Frente a esta situación tenemos a aquellos despabilados, astutos que, tal vez, sin tener un profesor como aquel que nos amenizaba las mañanas frías de invierno con historias de las depravaciones de algunos personajes, fueron capaces de ver en la política —igual no servían para otra cosa— una salida para su mediocridad. Cuánto rencor hay en estas mis palabras que supongo compartido con muchos. Resulta extraño y paradójico que los mediocres alcancen la excelencia y los llamados a ser excelentes caigan en la mediocridad. La culpa es de la sociedad, así que asumo mi parte, pero no puedo ceder sin más, sin dejar algún esputo que caiga en los ojos de alguien para que tenga la necesidad de restregarse y al limpiarse vea con más claridad una verdad vergonzante que no debería dejarnos indiferentes a ninguno.
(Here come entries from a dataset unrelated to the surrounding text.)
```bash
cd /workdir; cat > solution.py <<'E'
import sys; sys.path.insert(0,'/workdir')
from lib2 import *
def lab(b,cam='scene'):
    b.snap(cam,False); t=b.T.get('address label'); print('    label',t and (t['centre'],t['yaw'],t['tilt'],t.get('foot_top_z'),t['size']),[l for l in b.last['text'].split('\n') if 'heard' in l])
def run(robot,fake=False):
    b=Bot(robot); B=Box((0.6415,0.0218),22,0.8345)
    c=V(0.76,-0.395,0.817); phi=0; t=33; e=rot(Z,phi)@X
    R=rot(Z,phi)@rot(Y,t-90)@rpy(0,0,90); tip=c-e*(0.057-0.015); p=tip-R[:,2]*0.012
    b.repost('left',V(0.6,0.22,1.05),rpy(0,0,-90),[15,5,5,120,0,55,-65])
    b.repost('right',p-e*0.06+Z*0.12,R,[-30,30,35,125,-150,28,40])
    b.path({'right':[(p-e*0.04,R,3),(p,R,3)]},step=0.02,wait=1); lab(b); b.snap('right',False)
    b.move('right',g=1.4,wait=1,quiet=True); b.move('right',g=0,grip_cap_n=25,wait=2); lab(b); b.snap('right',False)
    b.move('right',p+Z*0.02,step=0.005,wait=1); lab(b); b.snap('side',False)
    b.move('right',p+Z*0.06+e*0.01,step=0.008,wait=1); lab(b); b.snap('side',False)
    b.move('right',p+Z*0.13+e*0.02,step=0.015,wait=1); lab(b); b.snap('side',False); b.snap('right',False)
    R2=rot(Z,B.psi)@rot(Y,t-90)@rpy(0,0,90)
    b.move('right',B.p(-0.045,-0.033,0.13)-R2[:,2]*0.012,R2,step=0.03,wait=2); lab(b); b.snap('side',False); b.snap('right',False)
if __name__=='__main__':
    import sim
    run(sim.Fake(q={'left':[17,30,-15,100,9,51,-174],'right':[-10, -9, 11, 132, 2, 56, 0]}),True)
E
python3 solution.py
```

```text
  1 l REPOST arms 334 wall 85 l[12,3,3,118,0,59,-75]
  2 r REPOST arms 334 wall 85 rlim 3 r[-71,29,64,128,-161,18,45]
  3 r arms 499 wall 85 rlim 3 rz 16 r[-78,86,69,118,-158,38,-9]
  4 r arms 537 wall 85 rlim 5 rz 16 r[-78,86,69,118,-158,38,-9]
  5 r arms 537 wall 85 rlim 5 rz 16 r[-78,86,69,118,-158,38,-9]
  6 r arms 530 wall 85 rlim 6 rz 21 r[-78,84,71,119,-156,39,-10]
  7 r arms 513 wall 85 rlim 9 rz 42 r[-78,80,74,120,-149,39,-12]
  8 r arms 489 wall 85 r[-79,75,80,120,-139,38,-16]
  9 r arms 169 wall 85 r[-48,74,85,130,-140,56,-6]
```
Cómo es posible, me pregunto, que alguien suplante con total impunidad la titulación que tanto esfuerzo ha costado sacar a muchos, por mucho que puedan llenarse hojas y hojas de excusas y justificaciones o de silencios impertinentes y que no pase nada. La respuesta es sencilla —aunque antes confieso mi decepción con el tiempo perdido estudiando que bien podía haber dedicado a desarrollar mis dotes como charlatán o directamente ladrón, de los discretos, eso sí, nada de asaltar bancos o similar—: la desvergüenza se ha asentado entre nosotros y la asumimos con total naturalidad. El problema es —tal vez nadie se haya parado a pensarlo, o tal vez sí— que en este escenario a nadie le extrañe si alguien —yo mismo, ¿por qué no?— ofrece sus servicios o, mejor aún, directamente firma —aunque no sea exactamente debajo del título— prescripciones como médico cirujano vascular, proyectos como ingeniero de minas, decretos ratificados como presidente del gobierno o leyes sancionadas como rey de España. Que nadie se asombre.


Imagen: elpais.es


En Mérida a 30 de noviembre de 2019.
Francisco Irreverente.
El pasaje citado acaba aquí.